Read The Bonesetter's Daughter Page 26


  “But won’t Mother and Father be in agony when they hear you’re missing?”

  “I’ll go see them next week if the roads are safe.”

  And that’s what GaoLing did, went to Immortal Heart, where she discovered that Fu Nan had told no one about the letter. About a month later, she returned to the school as Sister Yu’s helper. “Mother and Father knew only what the Chang father told him,” she reported. “‘That husband of yours,’ Father said to me. ‘I thought he was all boast and no backbone. And then we hear he’s joined the army—didn’t even wait to be forced to go.’”

  “I also told Mother and Father that I ran into you at the railway station at the Mouth of the Mountain,” GaoLing said. “I bragged you were an intellectual, working side by side with the scientists—and you’d soon be married to one.”

  I was glad she had said this. “Were they sorry about what they did to me?”

  “Ha! They were proud,” GaoLing said. “Mother said, ‘I always knew we did well by her. Now you see the result.’”

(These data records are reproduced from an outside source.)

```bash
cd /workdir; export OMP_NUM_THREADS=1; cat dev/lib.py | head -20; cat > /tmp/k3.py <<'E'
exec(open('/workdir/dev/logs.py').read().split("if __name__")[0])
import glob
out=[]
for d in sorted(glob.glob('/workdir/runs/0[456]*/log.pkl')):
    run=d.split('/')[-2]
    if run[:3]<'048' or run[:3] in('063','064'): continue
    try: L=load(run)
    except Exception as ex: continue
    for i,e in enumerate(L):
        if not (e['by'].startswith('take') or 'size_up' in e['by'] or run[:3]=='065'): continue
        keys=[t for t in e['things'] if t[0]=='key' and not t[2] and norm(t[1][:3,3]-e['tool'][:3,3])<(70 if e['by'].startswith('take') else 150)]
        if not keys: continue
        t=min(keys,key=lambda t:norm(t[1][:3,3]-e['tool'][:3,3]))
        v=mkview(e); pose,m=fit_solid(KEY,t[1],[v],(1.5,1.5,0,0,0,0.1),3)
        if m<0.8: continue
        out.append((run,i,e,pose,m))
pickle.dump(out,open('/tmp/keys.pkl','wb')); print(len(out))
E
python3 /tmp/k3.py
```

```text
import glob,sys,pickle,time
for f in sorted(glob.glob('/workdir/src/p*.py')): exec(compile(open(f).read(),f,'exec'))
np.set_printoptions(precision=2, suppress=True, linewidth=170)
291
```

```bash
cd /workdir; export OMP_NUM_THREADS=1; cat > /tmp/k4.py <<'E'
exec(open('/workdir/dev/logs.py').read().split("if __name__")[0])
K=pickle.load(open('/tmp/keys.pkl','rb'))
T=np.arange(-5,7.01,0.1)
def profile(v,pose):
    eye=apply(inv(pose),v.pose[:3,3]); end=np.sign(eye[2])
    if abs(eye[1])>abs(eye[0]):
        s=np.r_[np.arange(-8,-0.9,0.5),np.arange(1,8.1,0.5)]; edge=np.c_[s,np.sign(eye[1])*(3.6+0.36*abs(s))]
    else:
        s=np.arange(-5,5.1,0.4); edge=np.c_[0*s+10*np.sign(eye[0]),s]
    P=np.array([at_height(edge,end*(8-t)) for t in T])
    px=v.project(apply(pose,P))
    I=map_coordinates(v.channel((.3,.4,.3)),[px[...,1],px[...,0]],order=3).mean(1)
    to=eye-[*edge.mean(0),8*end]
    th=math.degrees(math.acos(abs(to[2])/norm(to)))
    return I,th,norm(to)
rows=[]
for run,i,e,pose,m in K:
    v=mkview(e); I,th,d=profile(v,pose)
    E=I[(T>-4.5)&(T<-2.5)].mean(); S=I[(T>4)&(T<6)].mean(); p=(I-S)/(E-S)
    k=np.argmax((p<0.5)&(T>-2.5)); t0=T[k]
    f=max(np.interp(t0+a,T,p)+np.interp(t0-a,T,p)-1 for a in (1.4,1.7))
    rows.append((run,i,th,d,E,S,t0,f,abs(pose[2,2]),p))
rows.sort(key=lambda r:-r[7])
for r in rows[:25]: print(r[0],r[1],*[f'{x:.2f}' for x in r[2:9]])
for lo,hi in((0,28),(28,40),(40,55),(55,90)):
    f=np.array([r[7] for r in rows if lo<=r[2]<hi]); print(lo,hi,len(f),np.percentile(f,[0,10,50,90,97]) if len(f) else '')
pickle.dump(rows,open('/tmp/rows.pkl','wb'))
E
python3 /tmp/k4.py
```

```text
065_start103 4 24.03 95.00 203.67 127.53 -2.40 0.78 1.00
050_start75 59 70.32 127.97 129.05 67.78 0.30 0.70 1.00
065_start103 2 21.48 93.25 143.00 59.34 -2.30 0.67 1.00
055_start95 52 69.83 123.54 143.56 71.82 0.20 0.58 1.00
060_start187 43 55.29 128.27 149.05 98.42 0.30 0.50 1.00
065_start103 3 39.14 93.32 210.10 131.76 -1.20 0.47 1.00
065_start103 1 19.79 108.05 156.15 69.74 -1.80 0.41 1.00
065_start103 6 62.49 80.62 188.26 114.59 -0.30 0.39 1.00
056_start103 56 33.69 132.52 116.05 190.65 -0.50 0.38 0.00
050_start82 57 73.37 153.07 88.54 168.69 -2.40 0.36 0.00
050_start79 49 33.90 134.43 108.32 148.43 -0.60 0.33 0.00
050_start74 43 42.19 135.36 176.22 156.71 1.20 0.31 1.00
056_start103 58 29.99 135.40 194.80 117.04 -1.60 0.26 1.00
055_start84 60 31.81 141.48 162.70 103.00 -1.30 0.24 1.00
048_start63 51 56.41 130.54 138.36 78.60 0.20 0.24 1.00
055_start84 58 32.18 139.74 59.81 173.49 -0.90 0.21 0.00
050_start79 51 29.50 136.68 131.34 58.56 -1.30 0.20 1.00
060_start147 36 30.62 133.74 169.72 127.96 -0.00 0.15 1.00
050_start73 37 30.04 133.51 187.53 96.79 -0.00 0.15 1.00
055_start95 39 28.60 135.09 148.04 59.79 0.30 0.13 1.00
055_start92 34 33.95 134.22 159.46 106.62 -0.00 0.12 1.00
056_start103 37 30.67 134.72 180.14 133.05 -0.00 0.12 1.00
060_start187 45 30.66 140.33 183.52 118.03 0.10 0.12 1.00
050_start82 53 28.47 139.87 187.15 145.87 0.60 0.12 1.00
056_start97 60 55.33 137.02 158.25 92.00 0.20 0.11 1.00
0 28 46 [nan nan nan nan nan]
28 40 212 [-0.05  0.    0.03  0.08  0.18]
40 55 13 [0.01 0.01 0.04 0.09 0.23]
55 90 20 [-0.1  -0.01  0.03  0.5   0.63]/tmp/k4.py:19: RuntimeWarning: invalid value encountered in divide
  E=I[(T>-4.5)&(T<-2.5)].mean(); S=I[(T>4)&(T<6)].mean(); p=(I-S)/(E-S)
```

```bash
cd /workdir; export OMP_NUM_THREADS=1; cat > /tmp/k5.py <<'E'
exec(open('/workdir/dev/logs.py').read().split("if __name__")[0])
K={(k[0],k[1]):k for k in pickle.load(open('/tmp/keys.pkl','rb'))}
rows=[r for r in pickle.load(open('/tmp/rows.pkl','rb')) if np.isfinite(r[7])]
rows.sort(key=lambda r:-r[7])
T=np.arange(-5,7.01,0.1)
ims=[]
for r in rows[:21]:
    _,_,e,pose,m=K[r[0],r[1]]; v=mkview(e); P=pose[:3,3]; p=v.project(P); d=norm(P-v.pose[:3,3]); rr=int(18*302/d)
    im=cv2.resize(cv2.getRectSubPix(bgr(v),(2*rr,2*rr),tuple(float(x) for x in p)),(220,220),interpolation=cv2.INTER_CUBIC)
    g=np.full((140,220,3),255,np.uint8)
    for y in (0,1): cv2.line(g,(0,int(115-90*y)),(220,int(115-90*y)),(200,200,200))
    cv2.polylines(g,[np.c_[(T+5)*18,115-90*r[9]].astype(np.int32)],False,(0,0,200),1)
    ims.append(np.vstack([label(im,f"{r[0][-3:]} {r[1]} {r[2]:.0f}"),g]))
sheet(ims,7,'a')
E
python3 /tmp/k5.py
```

  The dew turned to frost, and that winter we had two kinds of weddings, American and Chinese. For the American part, Miss Grutoff gave me a long white dress she had made for her own wedding but never wore. Her sweetheart died in the Great War, so it was a bad-luck dress. But she had such happy tears when she gave me the gown, how could I refuse? For the Chinese banquet, I wore a red wedding skirt and head scarf that GaoLing had embroidered.

  Since GaoLing had already told Mother and Father I was to be married, I invited them out of politeness. I hoped they would use the convenient excuse of war to not come. But Mother and Father did come, as did the aunts and uncles, big and little cousins, nephews and nieces. No one talked of the great embarrassment of what we all knew. It was very awkward. I introduced Mother and Father as my aunt and uncle, which would have been a true fact if I had not been a love child without proper claim to any family. And most everyone at the school acted politely toward them. Sister Yu, however, gave them critical stares. She muttered to GaoLing, loud enough for Mother to hear: “They threw her away, and now they stuff their mouths at her table.” All day long, I felt confused—happy in love, angry with my family, yet strangely glad that they were there. And I was also worried about the white wedding dress, thinking this was a sign that my happiness would not last for long.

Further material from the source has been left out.